Les bureaux de la société civile et plusieurs mouvements citoyens du territoire de Fizi et de la ville de Baraka appellent les autorités à convoquer, en urgence, une réunion extraordinaire et élargie du Conseil de sécurité afin d’évaluer les conséquences de la coupure des réseaux de télécommunication dans cette partie du Sud-Kivu.
Dans une correspondance adressée à plusieurs autorités nationales et provinciales, les organisations signataires affirment que les réseaux de télécommunication sont interrompus depuis le 3 juillet 2026 dans l’ensemble du territoire de Fizi et dans la ville de Baraka.
Selon ces structures citoyennes, cette situation, intervenue dans un contexte marqué par l’insécurité, affecte considérablement la population, notamment en matière de communication avec les membres des familles, d’accès à l’information ainsi que dans le fonctionnement normal de plusieurs activités sociales et économiques.
Des citoyens exposés à des violences
Face à l’absence d’autres moyens de communication accessibles, certains habitants tenteraient de se connecter aux réseaux Wi-Fi disponibles auprès de certains services afin de communiquer avec leurs proches.
La société civile affirme toutefois que des citoyens cherchant à accéder à ces connexions auraient été victimes de coups, de blessures, de traitements humiliants et, selon les allégations contenues dans la correspondance, de tortures attribuées à certains éléments des FARDC. D’autres personnes auraient également été conduites et maintenues dans des lieux de détention.
Les organisations signataires estiment que ces faits, qui se dérouleraient sous le regard de plusieurs acteurs de la société civile et des autorités locales, nécessitent une évaluation urgente au regard du respect des droits humains et de la protection des populations civiles en période de conflit armé.
La société civile demande des mesures urgentes
Dans leur démarche, les organisations citoyennes sollicitent notamment :
– l’examen des possibilités de rétablissement progressif des réseaux de télécommunication ;
– une évaluation de la situation depuis la coupure intervenue le 3 juillet 2026 ;
– la clarification des cas de violences, de tortures, de coups et blessures rapportés à l’encontre des citoyens cherchant à accéder aux moyens de communication disponibles ;
– l’évaluation des conséquences d’une prolongation de la coupure ainsi que des responsabilités éventuelles liées à cette situation.
Les signataires demandent également que soient examinées les conséquences économiques liées notamment au blocage des cartes SIM et aux frais de remplacement (swap) auprès des opérateurs de télécommunication, notamment Vodacom, Airtel, Orange et Africell, pour les habitants de Fizi et de Baraka.
« Trouver un équilibre entre sécurité et droits fondamentaux »
Les organisations précisent que leur démarche ne vise pas à remettre en cause les impératifs sécuritaires liés au contexte de guerre, mais plutôt à contribuer à la recherche d’un équilibre entre les exigences de sécurité de l’État et la protection des droits et libertés fondamentaux des citoyens.

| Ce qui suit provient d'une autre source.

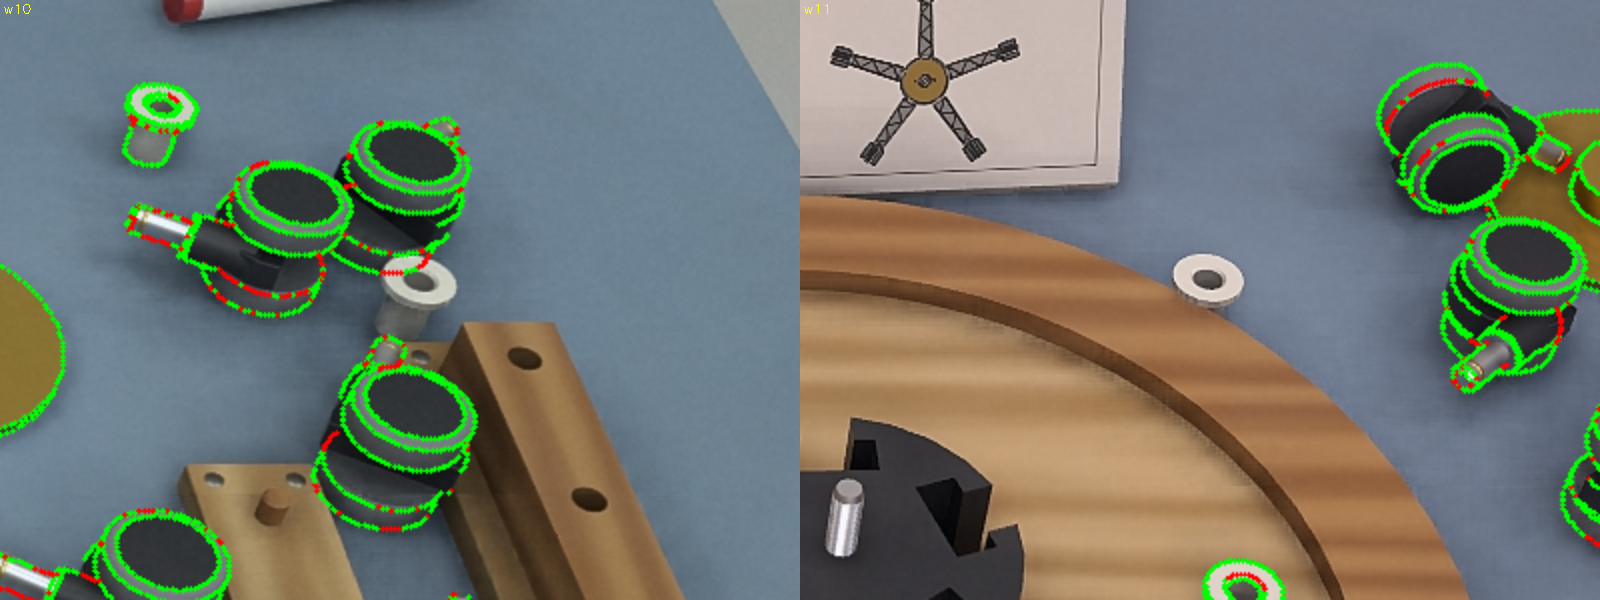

Elles appellent ainsi les autorités nationales, provinciales et locales à donner une suite diligente à leur requête et à prendre des mesures permettant de répondre aux préoccupations de la population de Fizi et de Baraka.
La question du rétablissement des communications demeure ainsi au cœur des préoccupations de la société civile, qui considère l’accès aux télécommunications comme un élément essentiel pour permettre aux habitants de rester en contact avec leurs proches et d’accéder à l’information.